Isla Martinica

El señorito y la curia

Carles Puigdemont junto a Oriol Junqueras en Waterloo.

Carles Puigdemont junto a Oriol Junqueras en Waterloo.

En lo sucesivo, habrá que acudir a Waterloo a recibir lecciones de constitucionalismo. Dicho así, parece una broma, pero nada más lejos de la realidad. Un prófugo de la justicia, un enemigo declarado de España y los españoles, a los que considera poco menos que infrahumanos, es el profesor que enseñará a partir de ahora la Constitución a los sorprendidos compatriotas. Una sorpresa que, sumada a las declaraciones de la representante de Bildu en las Cortes Generales, por las que solicitaba el expreso reconocimiento del independentismo en el mantenimiento de la democracia, resultan tan chocantes como definitorias de los tiempos que corren.

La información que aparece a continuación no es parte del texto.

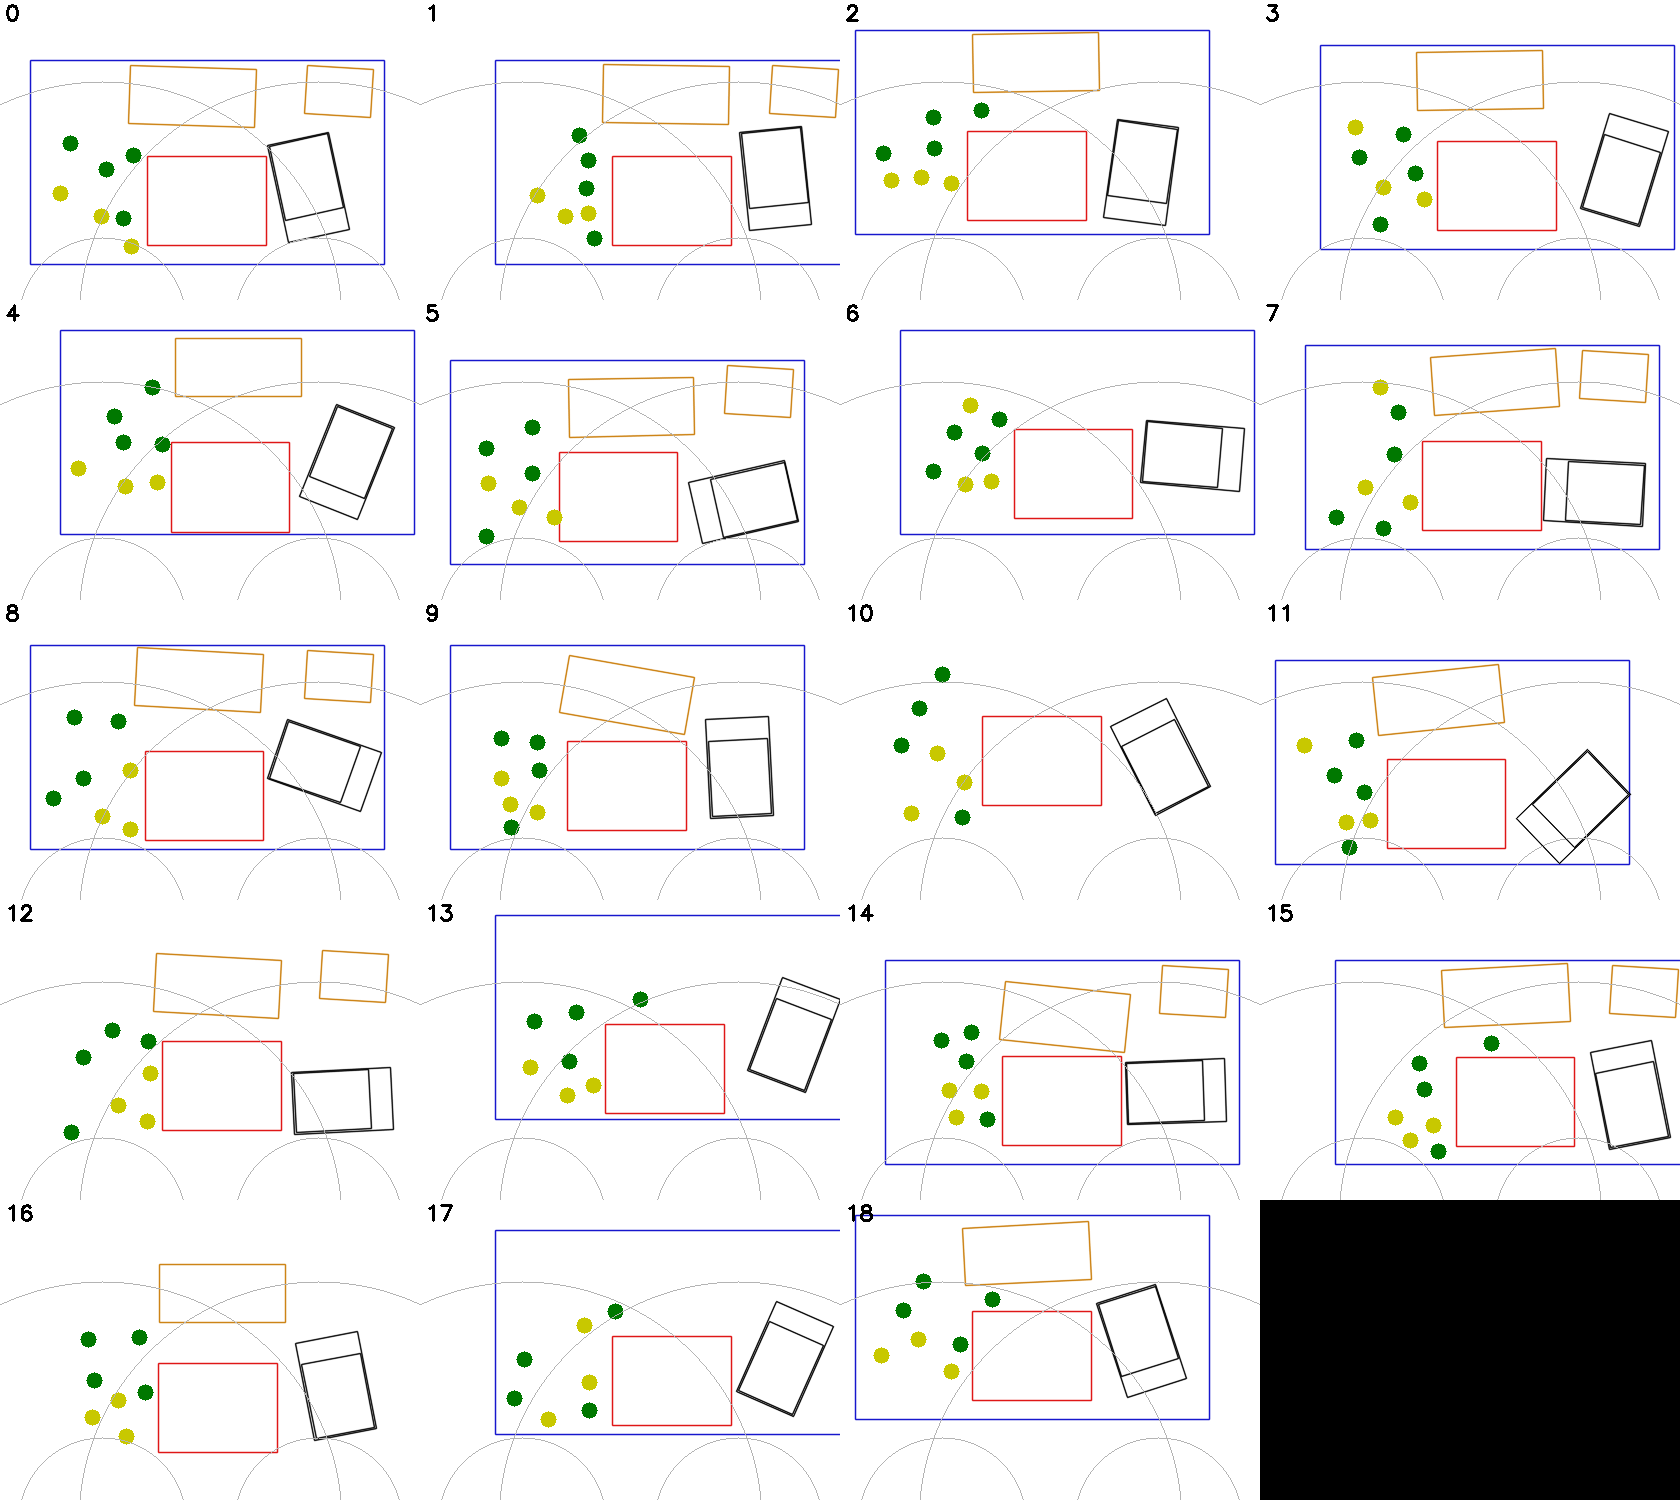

En fin, todo esto me recuerda un viejo cuento de mi madre, que en gloria esté. Quismondo, un pueblo real, el suyo y en parte el mío, reclama para sí una atención que va más allá de lo puramente anecdótico. En el de doña Alejandrina, la historia que le tiene por escenario, narra un acontecimiento que, a la luz de la situación política actual, es muy posible que llegue al corazón de los lectores. Conforme a su particular relato, a la conclusión de la Guerra Civil, un desconocido señorito de ciudad se paseaba sobre un flamante auto de última generación por los pueblos de Castilla sin hacer miramientos a los viandantes que salían al paso del vehículo. En un gesto de extrema soberbia, al escuchar las voces de los atemorizados moradores, soltaba a plena carcajada que «tenía pagada la curia», en alusión a los jueces de las Salesas de Madrid. Los pobres labradores, pegados al terruño, no habían disfrutado en la infancia de la oportunidad que brinda la educación y, por lo tanto, no salían de su asombro al oír la palabra final del niñato. Aunque ignoraban el significado, algo intuían del tono con el que era pronunciada por el jovenzuelo, y no precisamente bueno.

Esta es la imagen, si nadie en su sano juicio lo remedia, que veremos producirse cuando Carles Puigdemont entre triunfante en España al promulgarse la futura ley de la amnistía. Al igual que aquellos habitantes de La Mancha, en los principios de la posguerra del 36, pocos entenderán el porqué de esta humillación. El señorito, espléndido y ufano, se paseará por un país mancillado, roto por la derrota de la razón y el derecho, y, cuando alguien se atreva a echarle en cara el más mínimo reproche, responderá con las mismas palabras que aquel otro desvergonzado entronado en su brillante Cadillac. Al tener pagada la curia del Estado, nada le ha de pasar por asfixiante que sea la sensación de sometimiento a un huido de la justicia. Parafraseando el título de un hermoso cuento de Jürg Schubiger, España se irá de excursión, dejará de estar, quizás de existir –ojalá que no–, cuando el presunto delincuente se ría de una nación que no se lo merece en absoluto.

Y yo me pregunto: ¿qué hará usted, amigo lector, ante una provocación que roza el insulto a la cara? Piense bien la respuesta porque, de sus palabras y actos, depende el futuro y la dignidad del país de doña Alejandrina, convertida ya en la madre de todos.